Joey Ryan Rises From The Dead

One surprising thing about Page and Janela was the complete lack of penis shtick. Well, that’s because they were keeping it for the post-match. I’m not going to sit here and tell you that a load of men dressed up as dicks was high art. This was aimed at people who adore Being The Elite – from which this show was born – so you can’t complain about it. I chuckled a few times.

Jay Lethal (w/Lanny Poffo) defeated Flip Gordon (w/Brandi Rhodes)

We’re going heavy on The Being The Elite shtick in this portion of the show. Jay Lethal got slapped on the shoulder before coming to the ring, so he thought he was Macho Man Randy Savage. I’m not even going to bother trying to explain that one. If you want to know, watch the show. Still, it was nice to see Lanny Poffo get a moment in the sun.

Those antics dominated the story of the action. Jay seemed to believe Brandi was Elizabeth and in classic Macho Man style became very controlling of her. That joke might have been a bit close to the bone. We also got Flip kicking out of three consecutive Macho Man Elbows before turning into an old racist prick with the finger point and all.

Honestly, that stuff is what it is. It doesn’t do much for me, and as a general rule I’d probably want to avoid referencing abusive relationships and racists in my ROH Title fights, but what do I know? They had some good action around all that stuff. It wasn’t great, though. To be honest, I’d struggle to remember any of it. While Jay Lethal’s a good wrestler, he was in there with Flip, and I always leave his matches feeling like stuff just happened.

It sounded like this went down well in the building, so I guess it’s just me. Afterwards, Bully Ray came down and took out both men before Colt Cabana made the save to get that sweet hometown pop. They then hit The Shield Powerbomb through a table to, thankfully, remove Bully from the equation for the rest of the night.
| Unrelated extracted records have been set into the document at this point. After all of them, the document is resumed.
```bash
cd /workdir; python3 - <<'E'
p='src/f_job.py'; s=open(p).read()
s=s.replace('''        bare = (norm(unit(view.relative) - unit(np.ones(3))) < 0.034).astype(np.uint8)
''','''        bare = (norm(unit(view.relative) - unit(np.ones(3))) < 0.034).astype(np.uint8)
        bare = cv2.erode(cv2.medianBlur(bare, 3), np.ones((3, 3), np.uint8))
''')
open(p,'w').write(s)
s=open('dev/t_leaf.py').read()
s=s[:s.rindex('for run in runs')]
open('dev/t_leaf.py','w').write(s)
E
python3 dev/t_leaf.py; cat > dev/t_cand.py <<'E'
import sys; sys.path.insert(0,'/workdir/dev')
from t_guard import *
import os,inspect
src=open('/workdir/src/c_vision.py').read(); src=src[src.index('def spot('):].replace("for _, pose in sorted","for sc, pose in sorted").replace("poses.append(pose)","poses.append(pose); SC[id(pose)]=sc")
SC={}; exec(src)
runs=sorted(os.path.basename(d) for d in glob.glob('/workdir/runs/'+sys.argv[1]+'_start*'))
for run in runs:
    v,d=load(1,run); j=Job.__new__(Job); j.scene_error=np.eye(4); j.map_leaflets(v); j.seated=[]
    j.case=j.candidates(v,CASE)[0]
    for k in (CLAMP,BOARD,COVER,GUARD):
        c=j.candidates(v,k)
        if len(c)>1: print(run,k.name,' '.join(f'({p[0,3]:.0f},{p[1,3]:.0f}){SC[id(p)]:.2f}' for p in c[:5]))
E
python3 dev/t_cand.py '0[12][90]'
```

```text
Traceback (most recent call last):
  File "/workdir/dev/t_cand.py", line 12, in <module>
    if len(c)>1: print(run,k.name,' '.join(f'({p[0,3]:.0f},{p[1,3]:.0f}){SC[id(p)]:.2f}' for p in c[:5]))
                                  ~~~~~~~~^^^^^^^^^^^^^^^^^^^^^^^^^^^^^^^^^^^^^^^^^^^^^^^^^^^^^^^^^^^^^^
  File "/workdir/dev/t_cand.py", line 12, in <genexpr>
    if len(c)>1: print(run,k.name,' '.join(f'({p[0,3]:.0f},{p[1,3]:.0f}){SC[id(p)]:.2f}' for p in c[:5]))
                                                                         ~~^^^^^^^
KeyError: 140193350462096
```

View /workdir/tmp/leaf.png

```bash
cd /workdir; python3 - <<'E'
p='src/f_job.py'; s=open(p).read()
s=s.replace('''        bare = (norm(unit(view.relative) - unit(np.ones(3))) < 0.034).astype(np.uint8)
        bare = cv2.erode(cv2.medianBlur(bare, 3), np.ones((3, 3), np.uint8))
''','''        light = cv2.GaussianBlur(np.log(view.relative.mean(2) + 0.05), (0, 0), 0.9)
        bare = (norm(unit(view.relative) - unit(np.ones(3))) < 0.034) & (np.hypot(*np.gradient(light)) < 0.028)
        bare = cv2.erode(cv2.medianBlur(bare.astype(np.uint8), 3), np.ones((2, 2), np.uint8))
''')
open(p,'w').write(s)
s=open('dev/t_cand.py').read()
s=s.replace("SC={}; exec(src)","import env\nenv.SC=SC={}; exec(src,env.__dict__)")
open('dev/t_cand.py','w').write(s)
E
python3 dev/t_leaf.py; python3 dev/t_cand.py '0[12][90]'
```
Verdict: Two And Three Quarter Stars

Kenny Omega defeated Penta El Zero M

This was one hell of an intriguing competition. Kenny Omega = good. Penta El Zero M = good. Could they be good together, though? Because they are very different kinds of wrestlers. Omega wrestles epics and Penta ditches wrestling in favour of fights. Could they bring those things together to create magic?

I was stupid ever to question it. In a smart move, they started out in Penta’s world. Taking things to the floor as they exchanged stiff strikes and had an all-out brawl. It’s a style of wrestling that can bore, but the man generally known as Pentagon Jr is fantastic at it. Every strike he throws looks like it hurts and he quickly has you on the edge of your seat.

The really exciting part was the way that it evolved as it went on. Slowly, Kenny’s style began to come to the fore. That brawl turned into these two going all out and hitting each other with everything they have. Penta even joined Ishii in pushing through the V-Trigger as he stared into Kenny’s eyes before declaring Cero Miedo.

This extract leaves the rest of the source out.